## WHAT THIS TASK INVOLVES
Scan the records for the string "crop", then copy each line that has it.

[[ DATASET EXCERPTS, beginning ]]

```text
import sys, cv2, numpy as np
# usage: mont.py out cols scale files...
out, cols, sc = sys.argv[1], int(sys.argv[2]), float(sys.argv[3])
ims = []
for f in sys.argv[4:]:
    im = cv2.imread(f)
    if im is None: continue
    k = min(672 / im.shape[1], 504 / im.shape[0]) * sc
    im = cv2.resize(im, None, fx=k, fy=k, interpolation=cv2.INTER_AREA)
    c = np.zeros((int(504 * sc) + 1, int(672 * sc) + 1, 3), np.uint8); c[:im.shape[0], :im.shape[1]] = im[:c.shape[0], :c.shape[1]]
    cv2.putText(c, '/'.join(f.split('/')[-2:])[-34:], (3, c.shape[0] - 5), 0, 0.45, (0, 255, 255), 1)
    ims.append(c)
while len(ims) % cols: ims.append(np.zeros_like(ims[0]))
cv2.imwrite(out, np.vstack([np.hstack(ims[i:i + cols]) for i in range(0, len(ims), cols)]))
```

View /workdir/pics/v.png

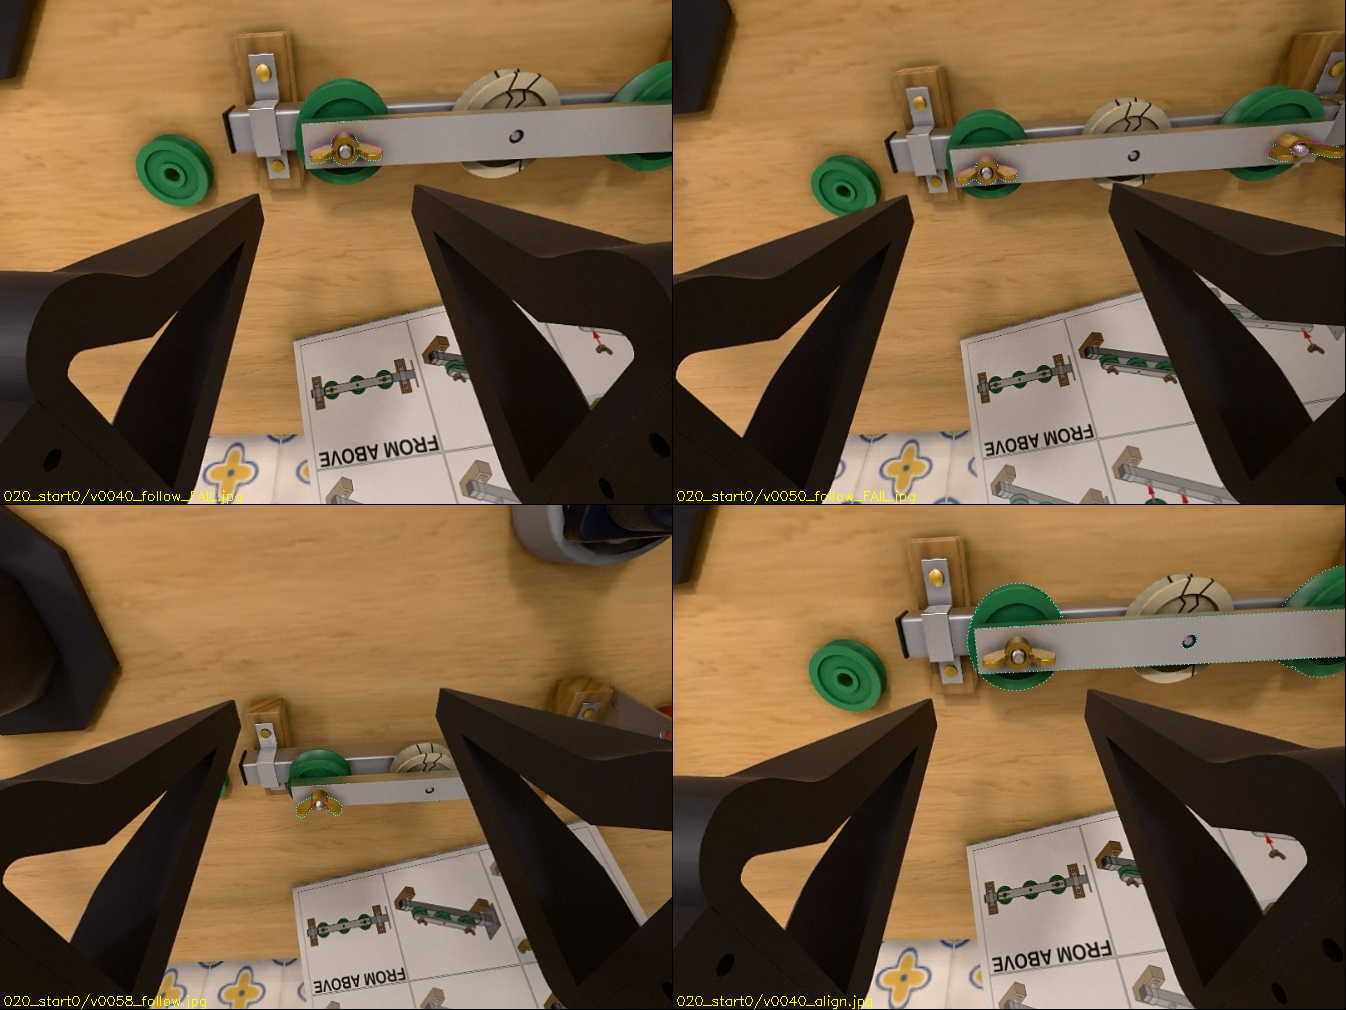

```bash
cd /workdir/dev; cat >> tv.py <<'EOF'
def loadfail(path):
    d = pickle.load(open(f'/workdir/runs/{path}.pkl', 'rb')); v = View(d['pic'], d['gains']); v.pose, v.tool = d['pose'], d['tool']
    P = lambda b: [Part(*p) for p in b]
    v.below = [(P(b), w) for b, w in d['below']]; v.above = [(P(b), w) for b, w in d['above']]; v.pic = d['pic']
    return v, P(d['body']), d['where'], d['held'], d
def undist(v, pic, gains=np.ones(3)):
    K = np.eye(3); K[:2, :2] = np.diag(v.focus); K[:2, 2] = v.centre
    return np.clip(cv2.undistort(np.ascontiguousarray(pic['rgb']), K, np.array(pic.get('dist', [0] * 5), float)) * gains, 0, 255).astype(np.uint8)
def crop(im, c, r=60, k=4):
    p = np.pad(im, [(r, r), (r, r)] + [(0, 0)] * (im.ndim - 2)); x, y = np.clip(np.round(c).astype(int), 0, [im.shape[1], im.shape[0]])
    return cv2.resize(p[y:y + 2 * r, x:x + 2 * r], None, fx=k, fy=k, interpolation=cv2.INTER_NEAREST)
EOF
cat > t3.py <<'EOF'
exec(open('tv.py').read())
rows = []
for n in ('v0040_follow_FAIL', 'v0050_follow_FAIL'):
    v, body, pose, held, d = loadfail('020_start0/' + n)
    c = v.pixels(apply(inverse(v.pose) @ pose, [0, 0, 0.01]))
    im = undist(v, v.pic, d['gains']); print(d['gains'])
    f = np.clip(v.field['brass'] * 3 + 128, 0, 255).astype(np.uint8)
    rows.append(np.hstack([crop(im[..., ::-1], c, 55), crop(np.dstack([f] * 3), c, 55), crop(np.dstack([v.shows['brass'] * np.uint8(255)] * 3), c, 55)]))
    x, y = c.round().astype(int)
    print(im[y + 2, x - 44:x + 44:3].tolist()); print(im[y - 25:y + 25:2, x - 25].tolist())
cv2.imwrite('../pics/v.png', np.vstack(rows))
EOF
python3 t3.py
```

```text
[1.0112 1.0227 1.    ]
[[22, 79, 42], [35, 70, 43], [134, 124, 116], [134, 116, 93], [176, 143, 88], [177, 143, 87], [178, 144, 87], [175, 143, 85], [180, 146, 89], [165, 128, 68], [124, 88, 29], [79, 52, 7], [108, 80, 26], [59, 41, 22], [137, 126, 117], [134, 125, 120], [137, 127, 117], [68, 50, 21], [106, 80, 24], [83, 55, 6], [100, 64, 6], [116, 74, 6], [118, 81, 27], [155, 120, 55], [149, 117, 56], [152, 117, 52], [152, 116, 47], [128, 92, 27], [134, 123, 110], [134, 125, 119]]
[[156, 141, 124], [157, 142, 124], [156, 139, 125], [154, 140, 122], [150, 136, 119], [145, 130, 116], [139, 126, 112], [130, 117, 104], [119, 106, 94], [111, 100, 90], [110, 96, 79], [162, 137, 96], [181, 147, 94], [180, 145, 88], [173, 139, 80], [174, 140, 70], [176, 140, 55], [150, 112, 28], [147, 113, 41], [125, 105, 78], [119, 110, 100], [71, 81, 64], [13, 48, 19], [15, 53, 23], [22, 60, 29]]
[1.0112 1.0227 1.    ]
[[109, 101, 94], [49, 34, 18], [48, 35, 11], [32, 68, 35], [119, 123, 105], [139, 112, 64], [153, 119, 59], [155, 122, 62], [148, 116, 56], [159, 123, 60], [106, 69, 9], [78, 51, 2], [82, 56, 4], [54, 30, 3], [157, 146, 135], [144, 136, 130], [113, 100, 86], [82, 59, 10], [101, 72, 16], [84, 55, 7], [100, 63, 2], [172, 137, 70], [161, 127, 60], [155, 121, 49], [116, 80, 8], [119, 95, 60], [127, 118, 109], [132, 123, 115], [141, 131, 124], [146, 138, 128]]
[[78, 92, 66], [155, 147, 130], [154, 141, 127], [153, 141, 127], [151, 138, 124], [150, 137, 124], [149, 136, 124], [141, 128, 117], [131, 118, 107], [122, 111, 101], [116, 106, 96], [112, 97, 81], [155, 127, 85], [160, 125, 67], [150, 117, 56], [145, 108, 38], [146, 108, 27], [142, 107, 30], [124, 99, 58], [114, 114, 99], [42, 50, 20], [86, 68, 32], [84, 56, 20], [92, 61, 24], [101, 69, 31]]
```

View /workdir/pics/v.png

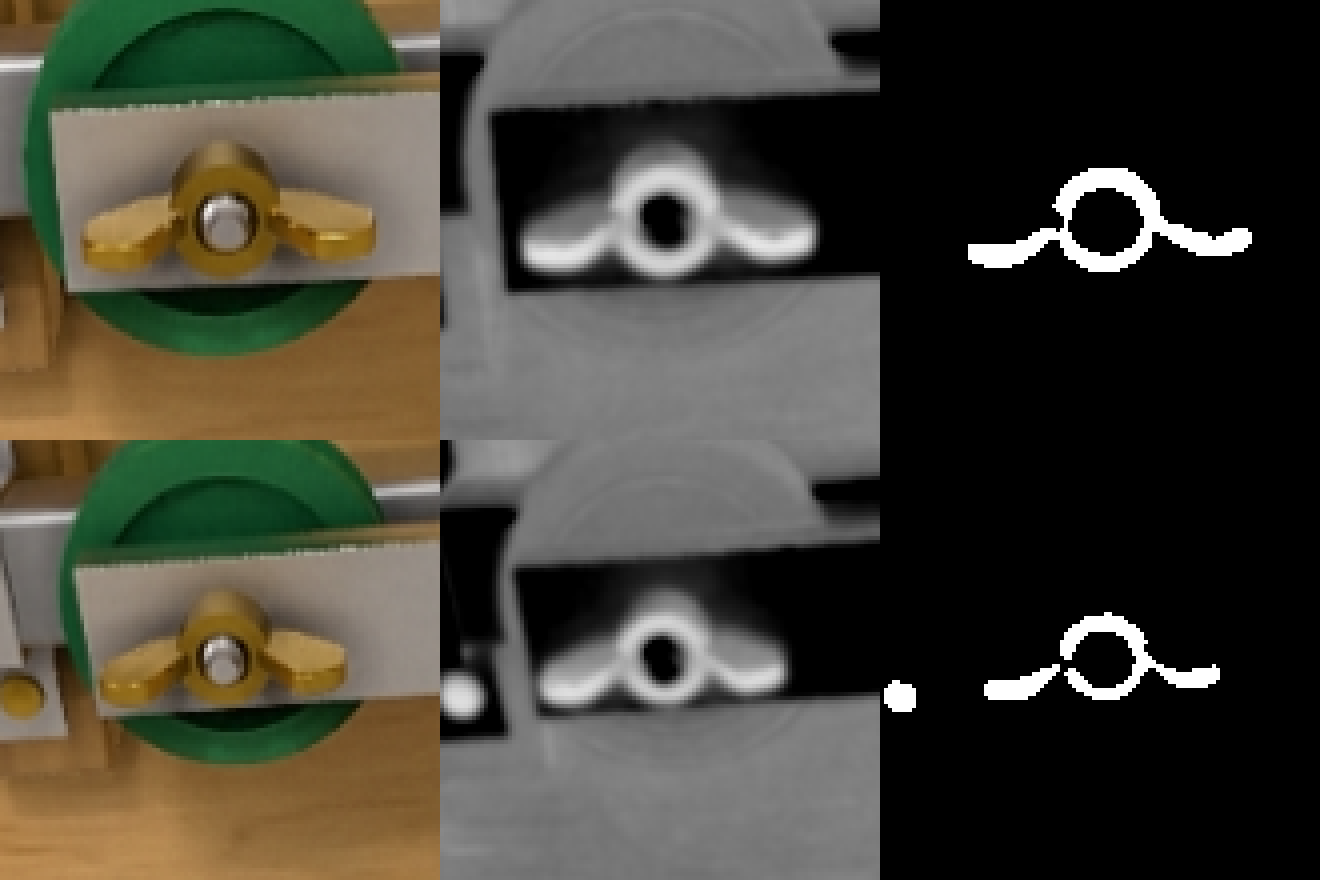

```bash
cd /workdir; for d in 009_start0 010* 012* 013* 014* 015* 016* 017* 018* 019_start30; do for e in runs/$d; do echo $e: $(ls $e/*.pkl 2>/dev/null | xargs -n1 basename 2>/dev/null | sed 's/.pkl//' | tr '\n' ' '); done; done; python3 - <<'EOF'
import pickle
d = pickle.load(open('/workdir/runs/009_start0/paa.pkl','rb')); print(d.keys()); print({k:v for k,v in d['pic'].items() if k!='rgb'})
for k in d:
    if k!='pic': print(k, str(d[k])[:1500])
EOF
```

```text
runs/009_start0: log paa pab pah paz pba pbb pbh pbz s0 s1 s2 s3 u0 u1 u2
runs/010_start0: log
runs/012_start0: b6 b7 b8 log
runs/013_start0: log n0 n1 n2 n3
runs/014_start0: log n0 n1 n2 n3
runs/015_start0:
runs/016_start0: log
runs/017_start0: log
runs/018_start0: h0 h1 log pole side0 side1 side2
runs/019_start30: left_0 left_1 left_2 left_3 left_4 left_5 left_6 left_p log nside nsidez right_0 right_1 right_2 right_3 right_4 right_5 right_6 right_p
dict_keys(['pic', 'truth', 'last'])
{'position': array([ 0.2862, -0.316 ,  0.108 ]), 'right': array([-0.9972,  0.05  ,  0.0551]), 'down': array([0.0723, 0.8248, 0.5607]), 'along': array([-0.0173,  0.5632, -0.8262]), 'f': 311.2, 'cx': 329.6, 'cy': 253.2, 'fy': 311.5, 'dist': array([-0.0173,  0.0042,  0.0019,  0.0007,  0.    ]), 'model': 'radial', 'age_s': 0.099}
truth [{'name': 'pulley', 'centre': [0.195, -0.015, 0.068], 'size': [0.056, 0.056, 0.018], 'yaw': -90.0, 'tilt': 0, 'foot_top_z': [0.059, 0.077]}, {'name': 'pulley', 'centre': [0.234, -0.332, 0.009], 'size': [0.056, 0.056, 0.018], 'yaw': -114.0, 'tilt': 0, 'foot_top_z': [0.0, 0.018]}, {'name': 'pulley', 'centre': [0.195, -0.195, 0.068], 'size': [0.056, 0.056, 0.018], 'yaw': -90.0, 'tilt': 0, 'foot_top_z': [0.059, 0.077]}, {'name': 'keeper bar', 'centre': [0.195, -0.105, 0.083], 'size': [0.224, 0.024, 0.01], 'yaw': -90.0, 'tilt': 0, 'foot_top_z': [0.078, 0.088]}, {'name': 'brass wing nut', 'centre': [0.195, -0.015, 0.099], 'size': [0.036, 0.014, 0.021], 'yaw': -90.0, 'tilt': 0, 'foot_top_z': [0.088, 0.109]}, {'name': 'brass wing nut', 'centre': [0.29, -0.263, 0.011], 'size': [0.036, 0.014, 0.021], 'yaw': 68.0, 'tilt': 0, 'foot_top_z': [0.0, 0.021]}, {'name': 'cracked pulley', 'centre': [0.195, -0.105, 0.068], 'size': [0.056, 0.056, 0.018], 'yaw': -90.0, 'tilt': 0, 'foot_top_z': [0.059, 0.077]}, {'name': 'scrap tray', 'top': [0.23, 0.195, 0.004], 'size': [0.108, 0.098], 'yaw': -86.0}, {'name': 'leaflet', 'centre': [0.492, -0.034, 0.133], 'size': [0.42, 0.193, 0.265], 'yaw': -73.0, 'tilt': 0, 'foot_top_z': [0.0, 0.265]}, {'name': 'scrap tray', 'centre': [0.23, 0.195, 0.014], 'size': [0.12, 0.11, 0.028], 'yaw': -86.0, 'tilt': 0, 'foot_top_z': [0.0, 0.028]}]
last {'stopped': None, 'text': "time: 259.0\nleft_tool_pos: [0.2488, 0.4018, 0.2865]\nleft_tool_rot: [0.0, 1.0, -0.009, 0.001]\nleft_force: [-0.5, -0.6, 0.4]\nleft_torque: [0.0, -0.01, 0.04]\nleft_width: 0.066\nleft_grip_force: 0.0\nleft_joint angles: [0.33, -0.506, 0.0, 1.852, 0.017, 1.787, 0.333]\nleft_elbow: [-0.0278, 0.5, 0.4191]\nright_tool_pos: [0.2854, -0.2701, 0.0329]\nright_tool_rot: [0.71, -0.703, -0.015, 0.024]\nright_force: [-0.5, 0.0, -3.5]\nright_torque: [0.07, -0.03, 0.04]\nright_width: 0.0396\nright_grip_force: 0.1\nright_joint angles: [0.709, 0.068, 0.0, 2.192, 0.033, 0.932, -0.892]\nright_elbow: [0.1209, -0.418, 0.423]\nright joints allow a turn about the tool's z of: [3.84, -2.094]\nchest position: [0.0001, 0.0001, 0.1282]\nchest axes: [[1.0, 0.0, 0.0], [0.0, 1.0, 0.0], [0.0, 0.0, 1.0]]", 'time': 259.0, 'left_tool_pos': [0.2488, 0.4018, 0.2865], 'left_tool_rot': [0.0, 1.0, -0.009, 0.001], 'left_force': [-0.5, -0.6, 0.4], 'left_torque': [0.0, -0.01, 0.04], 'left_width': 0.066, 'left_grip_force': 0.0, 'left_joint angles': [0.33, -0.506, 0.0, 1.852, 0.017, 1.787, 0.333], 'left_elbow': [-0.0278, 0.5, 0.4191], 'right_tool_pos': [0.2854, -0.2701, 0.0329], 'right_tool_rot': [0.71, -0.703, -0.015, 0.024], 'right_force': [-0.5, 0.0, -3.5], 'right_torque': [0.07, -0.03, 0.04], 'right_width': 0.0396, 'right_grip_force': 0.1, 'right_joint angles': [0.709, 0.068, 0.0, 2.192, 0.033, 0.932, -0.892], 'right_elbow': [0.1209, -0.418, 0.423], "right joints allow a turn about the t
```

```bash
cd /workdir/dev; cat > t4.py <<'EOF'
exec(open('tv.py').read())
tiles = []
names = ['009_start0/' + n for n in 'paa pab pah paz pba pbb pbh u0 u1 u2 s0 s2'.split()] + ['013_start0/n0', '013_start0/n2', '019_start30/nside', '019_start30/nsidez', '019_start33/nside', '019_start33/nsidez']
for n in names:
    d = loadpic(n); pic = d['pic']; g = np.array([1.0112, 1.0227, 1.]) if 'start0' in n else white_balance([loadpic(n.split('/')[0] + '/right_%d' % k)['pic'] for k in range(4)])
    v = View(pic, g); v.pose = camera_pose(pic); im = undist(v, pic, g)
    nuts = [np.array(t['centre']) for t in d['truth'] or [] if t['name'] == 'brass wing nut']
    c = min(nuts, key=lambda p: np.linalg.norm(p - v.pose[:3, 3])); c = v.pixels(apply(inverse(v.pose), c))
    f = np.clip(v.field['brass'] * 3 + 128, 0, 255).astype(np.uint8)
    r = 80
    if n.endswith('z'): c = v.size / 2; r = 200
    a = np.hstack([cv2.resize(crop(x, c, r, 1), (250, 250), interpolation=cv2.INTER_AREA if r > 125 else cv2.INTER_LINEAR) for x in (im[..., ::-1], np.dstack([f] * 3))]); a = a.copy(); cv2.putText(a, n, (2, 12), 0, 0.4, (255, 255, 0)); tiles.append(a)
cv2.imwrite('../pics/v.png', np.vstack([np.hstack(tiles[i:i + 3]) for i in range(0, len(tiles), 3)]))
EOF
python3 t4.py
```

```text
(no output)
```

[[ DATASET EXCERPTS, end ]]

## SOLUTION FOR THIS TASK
def crop(im, c, r=60, k=4):
    rows.append(np.hstack([crop(im[..., ::-1], c, 55), crop(np.dstack([f] * 3), c, 55), crop(np.dstack([v.shows['brass'] * np.uint8(255)] * 3), c, 55)]))
    a = np.hstack([cv2.resize(crop(x, c, r, 1), (250, 250), interpolation=cv2.INTER_AREA if r > 125 else cv2.INTER_LINEAR) for x in (im[..., ::-1], np.dstack([f] * 3))]); a = a.copy(); cv2.putText(a, n, (2, 12), 0, 0.4, (255, 255, 0)); tiles.append(a)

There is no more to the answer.